In the early Sixties, many of the new vocal groups picked their names from a long list of superlatives. Thus we had - besides the Miracles, the Marvelettes, and later the Four Tops and the Supremes - the Sensations. Their hit in 1962: Let Me In.

Shelley Fabares, a neice of Nanette Fabray, came to pop music from television and film, where she'd appeared first on a Frank Sinatra show (in 1953), later played Donna Reed's daughter, and was featured in several "Rock Pretty Baby" type flicks. Johnny Angel was her first record, cut when she was nineteen.

Gene Chandler was known as the Duke of Earl in '62, making personal appearances in a long flowing cape and a monocle, and his first record (released within ten days of his signing a record contract) was called just that, Duke of Earl. The song had a lively, infectious beat, but its lyric hardly matched the wardrobe in originality.

Another original composition sung by the writer was You'll Lose a Good Thing by Barbara Lynn.
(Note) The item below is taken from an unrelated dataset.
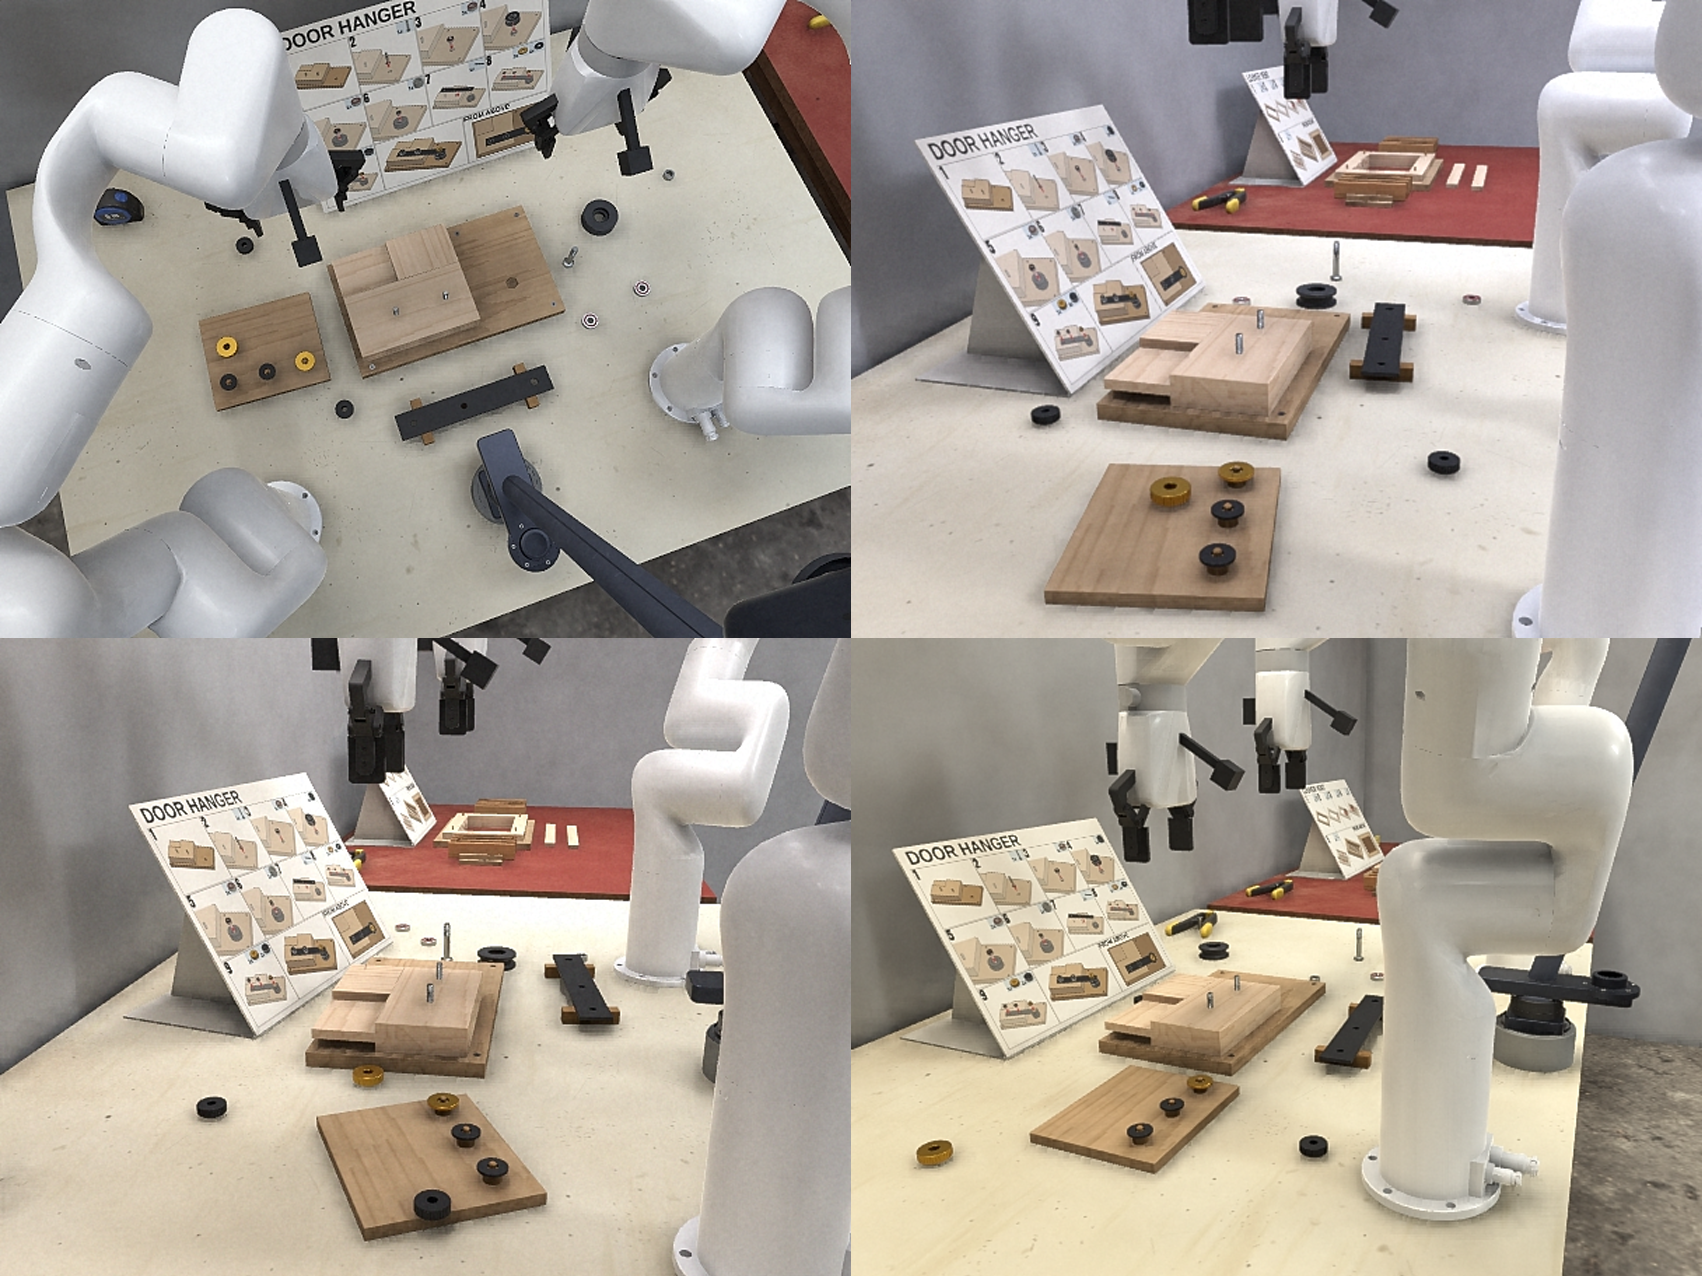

It was released on the Jamie label, one of several small but important R&B companies in Philadelphia. (Incidental intelligence: The song was published by Dandelion and Crazy Cajun Music, among the earliest publishing companies that went for the bizarre name.)

Dion (last name: DiMucci) was the featured singer with the Belmonts from 1957 to 1960, when he went out as a soloist. His high, sad voice captured the feel of adolescence precisely in the Fifties and began to blend with folk in 1962 when he recorded The Wanderer.

Goodbye Cruel World was too bouncy, too danceable to be the maudlin farewell it hinted at being. Its singer, James Darren, had made his film debut three years earlier in "Rumble on the Docks" and was making records in '62 between beach bunny and surfing flicks. Perhaps Cruel World really was the story behind one of his surfing wipeouts. Who knows?

When Brian Hyland recorded Itsy Bitsy Teenie Weenie Yellow Polka Dot Bikini he was signed (believe it or not) to Sammy Kaye. He also was categorized as a singer whose appeal was, essentially, pre-pubescent. Sealed With A Kiss took its title from something teenaged girls wrote on envelopes containing love letters and as a song title it did little to change Hyland's image.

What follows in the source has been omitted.